February 19th, 2017 ~ by admin

Milandr K1986VE91T – The ARM of Russia

Milandr K1986VE91T – 80MHz ARM Cortex-M3

In the early 1990’s a Milandr was formed in Zelenograd, Russia (just a short distance to the NW of Moscow), the silicon valley of Russia, home to the Angstrem, and Micron IC design houses. They are a fabless company, though with their own packaging/test facilities, specializing in high reliability metal/ceramic packages. Most of their products are fab’d in Germany, by X-Fab.  X-Fab was formed in part, from the remains of the Soviet/E. German era VEB Mikroelektronik Karl Marx, in Erfurt Germany, also known as FWE/MME and later Thesys.  In Soviet times it wasn’t uncommon for Soviet companies to use dies produced by FWE in their own packages, so this bit of legacy continues today.
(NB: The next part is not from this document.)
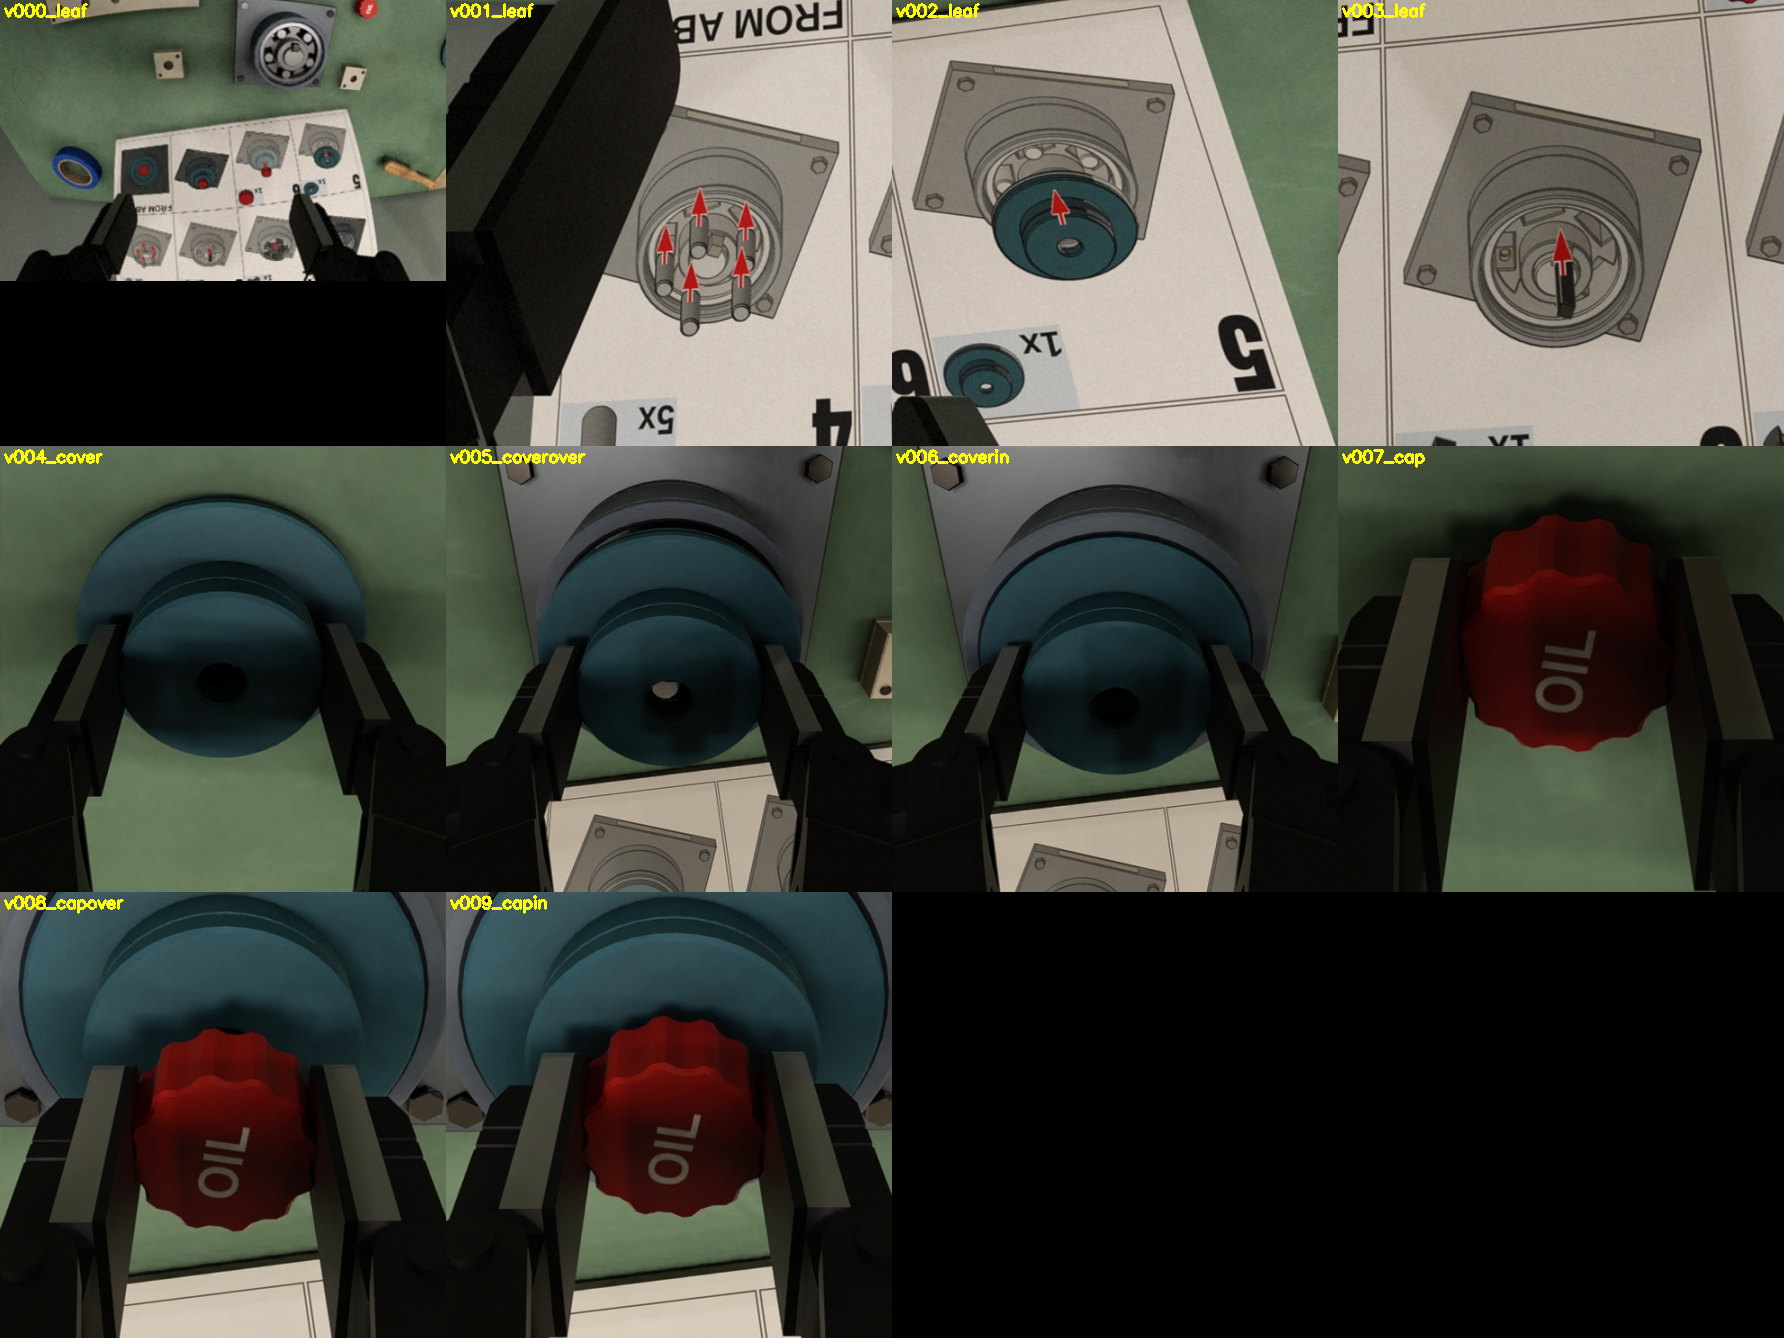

The K1986VE91T is one of Milandr’s top end products, it is an 80MHz ARM Cortex-M3 based processor, and likely one of the largest, if not the largest, Cortex-M3 made.  It is made on a 180nm process and includes 32K RAM, 128K FlashROM, 96 USER I/O, USB, 2 UART and 12-bit DAC/ADC.  Judging by the die, the processor was built with standard licensed blocks, very common for such designs.  Milandr licensed the ARM Cortex-M3 itself in December of 2008, for use mainly in automotive and industrial applications. Milandr is also the very first Russian company to license and use an ARM core.

Analog Devices ADUCM322BBCZ ARM Cortex-M3 80MHz – Same basic core, but in a very much less appealing package

The package, however, is completely unique.  It is a 132 pin CQFP package. There are 33 gold leads on each side of the white ceramic package.  Each row is actually 2 staggered rows, the offset allows the finer lead pitch, and still room to bond the leads to the top of the package.  Soviet processors were often delivered in the most stunning of packages and 25 years later, Milandr keeps that tradition alive.

Each of these processors came with a brief datasheet, complete with inspection stamps for the processor. It is all in Russian, but check it out here.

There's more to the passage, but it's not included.